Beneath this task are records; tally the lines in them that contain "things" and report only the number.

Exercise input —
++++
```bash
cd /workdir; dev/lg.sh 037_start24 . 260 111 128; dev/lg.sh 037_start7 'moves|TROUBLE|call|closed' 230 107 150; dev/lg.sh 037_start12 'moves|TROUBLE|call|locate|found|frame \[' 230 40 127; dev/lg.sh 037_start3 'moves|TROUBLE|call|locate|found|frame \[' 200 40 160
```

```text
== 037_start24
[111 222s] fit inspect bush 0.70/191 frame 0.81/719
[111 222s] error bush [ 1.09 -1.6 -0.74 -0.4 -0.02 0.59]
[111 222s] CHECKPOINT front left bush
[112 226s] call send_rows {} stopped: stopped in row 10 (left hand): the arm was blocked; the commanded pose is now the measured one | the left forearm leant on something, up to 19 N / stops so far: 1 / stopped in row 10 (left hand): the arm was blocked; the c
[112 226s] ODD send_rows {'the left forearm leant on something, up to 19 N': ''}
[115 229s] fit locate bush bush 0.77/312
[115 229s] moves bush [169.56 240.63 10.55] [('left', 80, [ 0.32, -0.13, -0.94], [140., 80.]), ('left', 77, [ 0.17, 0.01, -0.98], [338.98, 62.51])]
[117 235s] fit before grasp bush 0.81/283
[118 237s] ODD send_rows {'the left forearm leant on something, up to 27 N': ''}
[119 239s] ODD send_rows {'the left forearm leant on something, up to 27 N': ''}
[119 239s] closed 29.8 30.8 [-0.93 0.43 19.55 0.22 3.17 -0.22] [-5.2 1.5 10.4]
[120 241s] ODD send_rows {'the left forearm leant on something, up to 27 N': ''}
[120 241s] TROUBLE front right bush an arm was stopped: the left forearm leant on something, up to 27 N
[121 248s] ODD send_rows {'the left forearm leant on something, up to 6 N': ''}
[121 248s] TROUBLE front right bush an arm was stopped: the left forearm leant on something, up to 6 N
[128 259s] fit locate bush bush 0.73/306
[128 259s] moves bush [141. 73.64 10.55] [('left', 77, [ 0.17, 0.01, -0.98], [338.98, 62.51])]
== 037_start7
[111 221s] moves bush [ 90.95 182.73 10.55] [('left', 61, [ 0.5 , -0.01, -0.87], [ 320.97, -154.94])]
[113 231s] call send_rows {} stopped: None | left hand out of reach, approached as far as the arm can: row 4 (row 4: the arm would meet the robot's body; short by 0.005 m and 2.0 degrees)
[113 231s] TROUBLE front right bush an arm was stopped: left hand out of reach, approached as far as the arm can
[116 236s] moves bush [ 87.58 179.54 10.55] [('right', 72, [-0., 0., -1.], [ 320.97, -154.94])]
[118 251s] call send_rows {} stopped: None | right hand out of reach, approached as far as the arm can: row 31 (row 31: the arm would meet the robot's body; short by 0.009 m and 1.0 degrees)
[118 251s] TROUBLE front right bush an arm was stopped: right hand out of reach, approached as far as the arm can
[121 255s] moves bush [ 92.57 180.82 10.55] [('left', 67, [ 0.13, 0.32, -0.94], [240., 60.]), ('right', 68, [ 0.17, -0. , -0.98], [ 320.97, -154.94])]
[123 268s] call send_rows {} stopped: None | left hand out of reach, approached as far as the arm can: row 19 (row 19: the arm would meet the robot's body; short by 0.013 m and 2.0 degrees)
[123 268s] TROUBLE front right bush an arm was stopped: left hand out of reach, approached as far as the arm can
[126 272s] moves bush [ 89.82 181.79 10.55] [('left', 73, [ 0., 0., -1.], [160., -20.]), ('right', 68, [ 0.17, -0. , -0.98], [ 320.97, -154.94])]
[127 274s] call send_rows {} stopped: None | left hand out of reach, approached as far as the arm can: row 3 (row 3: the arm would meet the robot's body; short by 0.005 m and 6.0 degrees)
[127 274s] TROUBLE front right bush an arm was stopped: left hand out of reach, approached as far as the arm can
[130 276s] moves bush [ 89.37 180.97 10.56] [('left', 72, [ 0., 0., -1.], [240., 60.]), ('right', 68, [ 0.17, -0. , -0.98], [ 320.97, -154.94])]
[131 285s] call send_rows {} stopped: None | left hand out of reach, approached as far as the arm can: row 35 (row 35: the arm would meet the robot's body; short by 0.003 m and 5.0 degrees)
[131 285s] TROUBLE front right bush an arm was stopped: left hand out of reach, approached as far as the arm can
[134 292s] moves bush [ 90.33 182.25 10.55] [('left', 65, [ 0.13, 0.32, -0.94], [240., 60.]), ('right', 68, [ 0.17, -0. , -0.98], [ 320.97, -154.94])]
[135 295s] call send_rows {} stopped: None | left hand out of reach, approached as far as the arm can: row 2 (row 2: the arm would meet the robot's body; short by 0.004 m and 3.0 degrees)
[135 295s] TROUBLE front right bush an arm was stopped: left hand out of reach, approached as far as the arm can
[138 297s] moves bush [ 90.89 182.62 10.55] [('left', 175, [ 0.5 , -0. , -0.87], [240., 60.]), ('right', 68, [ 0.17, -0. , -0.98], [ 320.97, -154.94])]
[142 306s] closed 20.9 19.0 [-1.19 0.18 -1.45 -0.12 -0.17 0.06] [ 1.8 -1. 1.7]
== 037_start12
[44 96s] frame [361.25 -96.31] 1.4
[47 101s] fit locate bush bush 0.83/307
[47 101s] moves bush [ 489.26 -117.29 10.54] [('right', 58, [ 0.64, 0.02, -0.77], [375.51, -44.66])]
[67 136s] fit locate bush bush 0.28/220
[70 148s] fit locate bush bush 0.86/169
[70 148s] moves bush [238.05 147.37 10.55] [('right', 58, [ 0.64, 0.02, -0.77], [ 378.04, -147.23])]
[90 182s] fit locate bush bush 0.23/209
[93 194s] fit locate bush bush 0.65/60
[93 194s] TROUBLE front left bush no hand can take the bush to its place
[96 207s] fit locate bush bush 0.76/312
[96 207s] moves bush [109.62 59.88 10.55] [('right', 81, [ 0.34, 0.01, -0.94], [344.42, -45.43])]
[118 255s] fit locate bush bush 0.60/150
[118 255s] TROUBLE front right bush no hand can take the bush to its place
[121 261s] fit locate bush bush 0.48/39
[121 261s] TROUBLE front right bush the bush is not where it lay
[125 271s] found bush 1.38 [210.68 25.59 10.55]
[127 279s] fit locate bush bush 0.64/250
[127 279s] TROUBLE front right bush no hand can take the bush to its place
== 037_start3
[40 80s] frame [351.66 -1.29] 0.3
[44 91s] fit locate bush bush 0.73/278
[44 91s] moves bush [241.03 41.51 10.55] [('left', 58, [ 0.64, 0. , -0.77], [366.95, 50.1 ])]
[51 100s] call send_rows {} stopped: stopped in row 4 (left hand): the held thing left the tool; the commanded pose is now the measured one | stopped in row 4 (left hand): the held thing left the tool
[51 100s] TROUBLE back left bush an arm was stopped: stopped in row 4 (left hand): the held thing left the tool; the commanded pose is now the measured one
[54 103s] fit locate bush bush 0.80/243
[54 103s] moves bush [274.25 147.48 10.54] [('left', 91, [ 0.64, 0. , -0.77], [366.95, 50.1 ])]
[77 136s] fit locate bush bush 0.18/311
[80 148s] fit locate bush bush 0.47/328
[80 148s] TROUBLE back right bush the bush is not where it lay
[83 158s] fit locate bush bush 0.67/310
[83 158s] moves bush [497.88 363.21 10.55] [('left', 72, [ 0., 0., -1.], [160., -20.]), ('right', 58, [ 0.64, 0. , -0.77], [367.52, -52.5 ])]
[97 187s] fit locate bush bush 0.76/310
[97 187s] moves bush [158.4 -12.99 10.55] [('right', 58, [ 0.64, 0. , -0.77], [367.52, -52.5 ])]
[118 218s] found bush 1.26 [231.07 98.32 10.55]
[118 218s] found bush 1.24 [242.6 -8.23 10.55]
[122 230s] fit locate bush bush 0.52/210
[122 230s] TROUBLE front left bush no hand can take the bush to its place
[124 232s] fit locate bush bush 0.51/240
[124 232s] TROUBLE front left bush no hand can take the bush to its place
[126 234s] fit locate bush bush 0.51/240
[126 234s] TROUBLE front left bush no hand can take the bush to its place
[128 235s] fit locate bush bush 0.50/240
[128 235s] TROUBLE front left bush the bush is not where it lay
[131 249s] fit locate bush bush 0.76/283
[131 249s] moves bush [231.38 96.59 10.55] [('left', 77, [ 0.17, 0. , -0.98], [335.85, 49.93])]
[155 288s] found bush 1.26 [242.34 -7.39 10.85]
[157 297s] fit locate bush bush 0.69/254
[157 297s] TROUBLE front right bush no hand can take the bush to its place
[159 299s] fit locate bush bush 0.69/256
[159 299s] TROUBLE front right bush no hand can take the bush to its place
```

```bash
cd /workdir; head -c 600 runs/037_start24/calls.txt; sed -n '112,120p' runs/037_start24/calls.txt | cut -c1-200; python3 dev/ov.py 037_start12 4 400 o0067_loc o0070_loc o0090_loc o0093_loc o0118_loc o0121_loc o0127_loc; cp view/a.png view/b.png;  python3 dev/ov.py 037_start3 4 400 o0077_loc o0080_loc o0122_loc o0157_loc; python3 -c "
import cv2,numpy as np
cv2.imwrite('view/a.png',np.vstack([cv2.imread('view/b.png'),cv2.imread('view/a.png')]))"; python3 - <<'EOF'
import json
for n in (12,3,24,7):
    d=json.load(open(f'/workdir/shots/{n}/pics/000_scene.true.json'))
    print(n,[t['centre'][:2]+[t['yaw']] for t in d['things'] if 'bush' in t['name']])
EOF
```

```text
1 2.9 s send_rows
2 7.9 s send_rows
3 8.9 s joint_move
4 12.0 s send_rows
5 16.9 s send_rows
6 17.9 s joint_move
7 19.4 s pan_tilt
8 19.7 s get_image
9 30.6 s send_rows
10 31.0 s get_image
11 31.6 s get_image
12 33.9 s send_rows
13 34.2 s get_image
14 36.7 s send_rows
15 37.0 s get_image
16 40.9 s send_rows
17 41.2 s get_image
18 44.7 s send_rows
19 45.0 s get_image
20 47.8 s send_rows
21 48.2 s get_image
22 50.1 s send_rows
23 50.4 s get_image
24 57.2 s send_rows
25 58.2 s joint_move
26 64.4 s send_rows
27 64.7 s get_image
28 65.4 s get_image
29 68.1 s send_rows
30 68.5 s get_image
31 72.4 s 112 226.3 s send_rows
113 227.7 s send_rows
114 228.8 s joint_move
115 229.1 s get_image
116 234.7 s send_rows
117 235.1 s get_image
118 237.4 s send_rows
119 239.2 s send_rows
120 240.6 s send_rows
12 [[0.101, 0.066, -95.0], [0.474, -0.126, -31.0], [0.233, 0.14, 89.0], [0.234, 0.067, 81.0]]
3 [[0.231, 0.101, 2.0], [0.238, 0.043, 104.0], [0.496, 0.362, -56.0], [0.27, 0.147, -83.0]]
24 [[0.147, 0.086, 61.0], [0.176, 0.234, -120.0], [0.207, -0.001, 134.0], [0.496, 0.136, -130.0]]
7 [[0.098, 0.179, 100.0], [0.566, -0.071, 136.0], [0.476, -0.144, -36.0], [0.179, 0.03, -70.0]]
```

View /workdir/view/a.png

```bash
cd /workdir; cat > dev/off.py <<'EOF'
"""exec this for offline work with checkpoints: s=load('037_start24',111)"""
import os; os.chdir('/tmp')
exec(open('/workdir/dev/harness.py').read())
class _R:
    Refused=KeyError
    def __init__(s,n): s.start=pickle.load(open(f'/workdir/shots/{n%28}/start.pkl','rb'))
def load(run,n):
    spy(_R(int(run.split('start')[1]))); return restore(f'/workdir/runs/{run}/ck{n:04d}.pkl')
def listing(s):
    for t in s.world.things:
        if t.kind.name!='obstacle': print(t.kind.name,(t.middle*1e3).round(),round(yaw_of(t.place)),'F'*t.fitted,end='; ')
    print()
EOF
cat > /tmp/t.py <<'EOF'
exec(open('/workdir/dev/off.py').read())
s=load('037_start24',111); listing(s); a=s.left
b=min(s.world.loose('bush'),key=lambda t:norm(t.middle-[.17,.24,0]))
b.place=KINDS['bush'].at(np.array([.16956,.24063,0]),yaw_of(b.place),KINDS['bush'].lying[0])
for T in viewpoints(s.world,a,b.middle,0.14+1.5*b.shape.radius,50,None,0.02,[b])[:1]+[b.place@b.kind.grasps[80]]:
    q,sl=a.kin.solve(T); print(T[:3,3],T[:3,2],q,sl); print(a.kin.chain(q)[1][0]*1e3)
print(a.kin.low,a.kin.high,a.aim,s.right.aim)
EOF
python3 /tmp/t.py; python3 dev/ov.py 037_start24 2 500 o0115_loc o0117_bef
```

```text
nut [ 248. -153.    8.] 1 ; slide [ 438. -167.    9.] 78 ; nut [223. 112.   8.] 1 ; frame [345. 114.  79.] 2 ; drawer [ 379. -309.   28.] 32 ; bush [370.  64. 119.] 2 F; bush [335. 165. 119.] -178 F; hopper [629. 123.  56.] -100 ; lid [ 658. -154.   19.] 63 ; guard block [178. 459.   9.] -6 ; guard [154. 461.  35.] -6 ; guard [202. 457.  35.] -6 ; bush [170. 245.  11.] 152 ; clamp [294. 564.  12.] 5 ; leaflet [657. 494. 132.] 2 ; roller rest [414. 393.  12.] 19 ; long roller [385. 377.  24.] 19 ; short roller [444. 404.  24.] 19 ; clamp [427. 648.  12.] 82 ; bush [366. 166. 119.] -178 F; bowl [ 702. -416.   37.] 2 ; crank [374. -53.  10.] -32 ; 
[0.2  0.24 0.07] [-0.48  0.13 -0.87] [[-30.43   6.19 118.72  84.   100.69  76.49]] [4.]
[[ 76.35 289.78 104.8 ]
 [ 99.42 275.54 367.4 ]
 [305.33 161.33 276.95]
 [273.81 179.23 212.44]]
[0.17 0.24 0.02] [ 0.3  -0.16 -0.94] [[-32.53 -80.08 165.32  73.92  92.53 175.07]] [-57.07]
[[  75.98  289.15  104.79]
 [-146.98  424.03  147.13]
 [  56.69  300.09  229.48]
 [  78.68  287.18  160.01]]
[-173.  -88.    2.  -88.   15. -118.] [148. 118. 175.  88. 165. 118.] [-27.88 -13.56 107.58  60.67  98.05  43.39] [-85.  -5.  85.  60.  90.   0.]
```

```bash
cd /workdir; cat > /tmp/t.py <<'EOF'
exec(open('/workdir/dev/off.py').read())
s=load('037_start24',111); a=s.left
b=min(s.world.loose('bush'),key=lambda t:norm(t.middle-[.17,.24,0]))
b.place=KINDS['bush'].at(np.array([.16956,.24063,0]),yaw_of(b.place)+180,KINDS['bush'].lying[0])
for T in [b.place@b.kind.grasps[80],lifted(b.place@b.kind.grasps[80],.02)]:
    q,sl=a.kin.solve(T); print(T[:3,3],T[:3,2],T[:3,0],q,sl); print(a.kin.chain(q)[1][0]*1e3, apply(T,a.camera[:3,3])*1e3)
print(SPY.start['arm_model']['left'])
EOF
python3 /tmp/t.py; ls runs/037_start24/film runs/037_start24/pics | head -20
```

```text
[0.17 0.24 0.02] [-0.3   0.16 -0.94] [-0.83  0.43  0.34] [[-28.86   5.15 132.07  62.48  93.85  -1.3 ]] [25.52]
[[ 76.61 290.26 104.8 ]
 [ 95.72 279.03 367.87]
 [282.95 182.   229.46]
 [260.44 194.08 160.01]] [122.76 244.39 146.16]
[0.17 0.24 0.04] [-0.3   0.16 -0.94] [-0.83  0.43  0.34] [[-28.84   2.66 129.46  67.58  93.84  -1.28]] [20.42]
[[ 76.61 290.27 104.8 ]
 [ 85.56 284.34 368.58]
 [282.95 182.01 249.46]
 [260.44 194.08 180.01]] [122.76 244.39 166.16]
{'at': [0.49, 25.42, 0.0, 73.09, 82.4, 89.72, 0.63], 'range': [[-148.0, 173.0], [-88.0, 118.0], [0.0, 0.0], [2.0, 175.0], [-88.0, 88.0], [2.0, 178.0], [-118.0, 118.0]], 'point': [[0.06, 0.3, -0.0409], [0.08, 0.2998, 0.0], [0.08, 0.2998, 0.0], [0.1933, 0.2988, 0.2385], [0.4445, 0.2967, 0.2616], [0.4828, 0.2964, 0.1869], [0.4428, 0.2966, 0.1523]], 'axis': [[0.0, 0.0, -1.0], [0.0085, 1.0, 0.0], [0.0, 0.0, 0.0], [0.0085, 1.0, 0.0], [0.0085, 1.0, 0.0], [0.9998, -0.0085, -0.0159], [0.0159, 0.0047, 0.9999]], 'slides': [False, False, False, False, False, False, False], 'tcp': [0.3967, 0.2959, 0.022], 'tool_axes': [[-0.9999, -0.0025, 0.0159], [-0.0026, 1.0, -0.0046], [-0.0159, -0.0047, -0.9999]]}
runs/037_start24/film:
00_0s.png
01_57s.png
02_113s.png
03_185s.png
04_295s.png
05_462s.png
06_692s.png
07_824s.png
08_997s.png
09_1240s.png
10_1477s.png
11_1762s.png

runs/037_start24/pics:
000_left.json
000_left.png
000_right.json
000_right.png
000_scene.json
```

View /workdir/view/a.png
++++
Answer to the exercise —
2